Está dada a previsão para os próximos anos. E tendo ainda como parâmetros as questões trazidas pela emergência sanitária de 2020, que mostrou ao mesmo tempo a vulnerabilidade de todos e a força dos profissionais da saúde, é inadiável pensar e propor a reorganização de ações e programas para o controle do câncer.

Nosso SUS foi, como sempre, uma grande referência. Todas as lacunas já existentes no combate à doença foram agravadas pelos esforços voltados ao enfrentamento da covid-19. Tantos limites impostos pelas restrições e a volta do crescimento do vírus preocupam o mundo. Isto é visto em números de casos e mortes, a exemplo do ocorrido no segundo trimestre de 2020. A crise, os adiamentos e o acúmulo de incertezas, tornam mais urgentes ações efetivas para o controle do câncer. O que ajudaria a mitigar impactos negativos na saúde pública.

O ano de 2021 será crucial. No Brasil, teremos mudanças nas gestões das prefeituras em suas secretarias de Saúde. Todos terão diante de si um cenário novo e delicado. Das secretarias locais partem a investigação e o diagnóstico do câncer no Sistema Único de Saúde (SUS). É da atenção básica que também podem sair grandes soluções para longo prazo, através de campanhas de orientação com a saúde da família, do acompanhamento de fatores de risco pelas equipes de postos e programas de atenção à população.

Esse é um dos muitos papéis do SUS, que mais do que sempre, deixa clara sua importância e a necessidade de seu fortalecimento, uma vez que é a coluna de sustentação e a referência no controle da pandemia e no combate ao vírus. Se concretizados e fortalecidos os serviços de promoção da saúde, o avanço do câncer no Brasil poderá ser contido.

Hoje, a doença é a segunda causa de mortes por enfermidades em todo o mundo, estima-se que até 2030, o câncer possa ser a primeira. Cerca de 9,6 milhões de vidas foram perdidas no planeta em 2018 em razão da doença. No Brasil, o Instituto Nacional de Câncer (INCA) estima, por ano, cerca de 625 mil novos casos da doença. Tanto em 2021 quanto em 2022.

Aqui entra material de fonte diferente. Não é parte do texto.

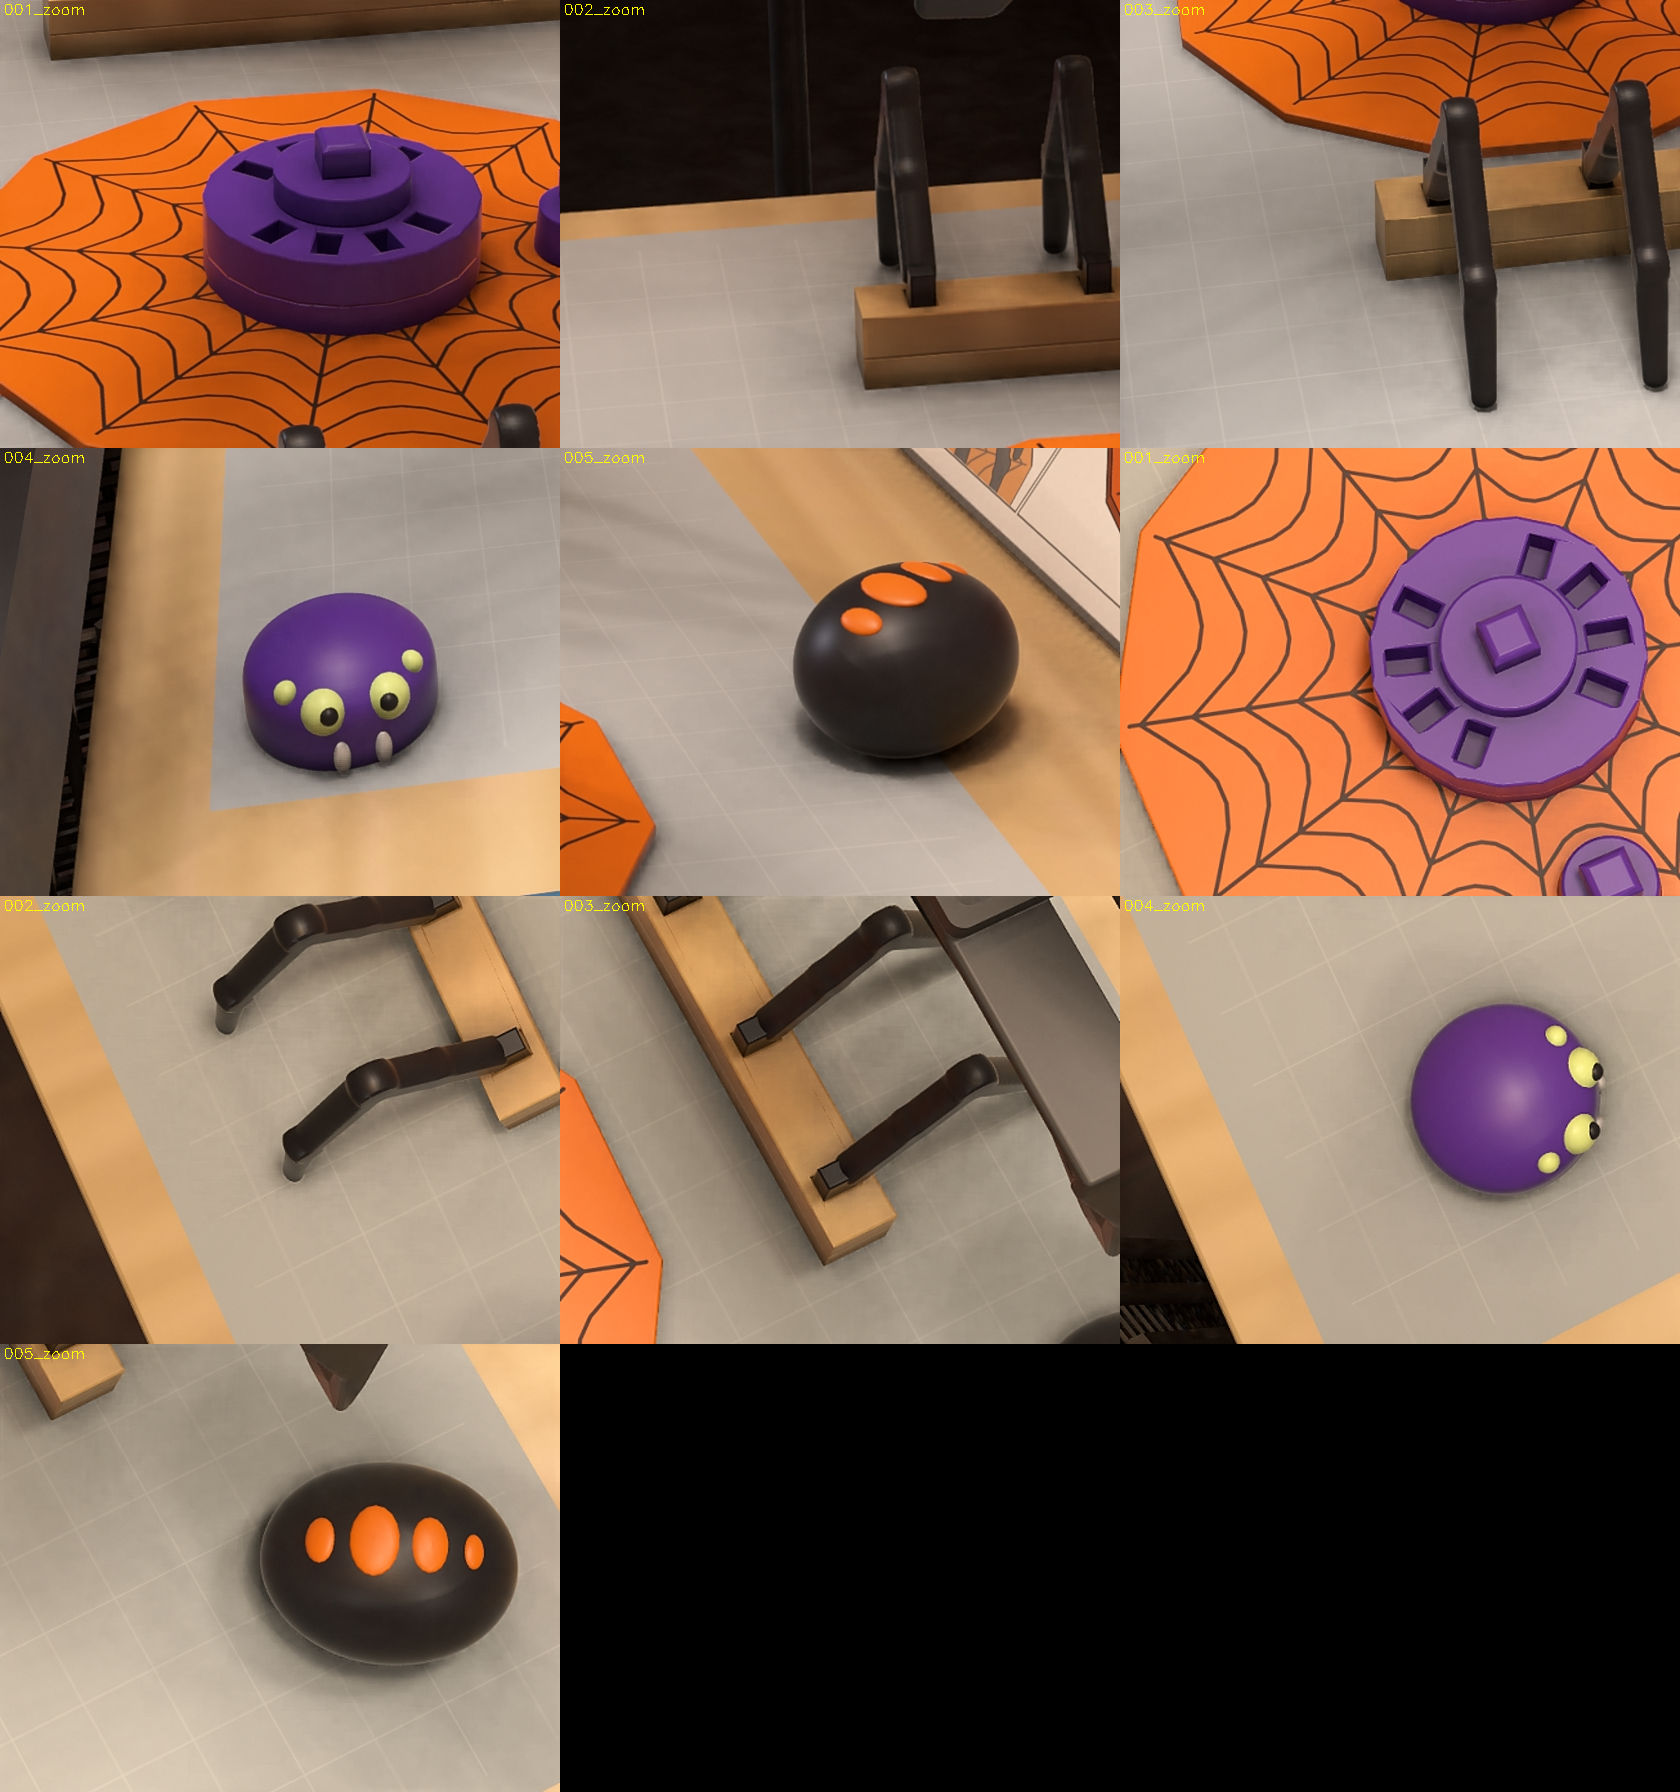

O câncer de pulmão, descrito como doença tabaco relacionada, é um dos que estão no topo do ranking de incidência no país. Doenças relacionadas a fatores como tabagismo e obesidade são consideradas evitáveis e é nisso que se deve focar. Existem pelo menos 13 tipos de câncer ligados a hábitos de vida como a alimentação e a atividade física.

Se daqui para 2030 os fatores de risco forem combatidos, será possível diminuir os impactos nos sistemas de saúde, salvando muitas vidas. A população mais jovem, muito ligada em tecnologia, games, redes sociais, assim como as gerações futuras, podem ser impactadas por campanhas educativas eficientes, atrativas, virtuais, bem elaboradas, mostrando que atividade física, alimentação saudável, não fumar e evitar álcool impedem o câncer e a morte precoce. É hora de pensar nelas!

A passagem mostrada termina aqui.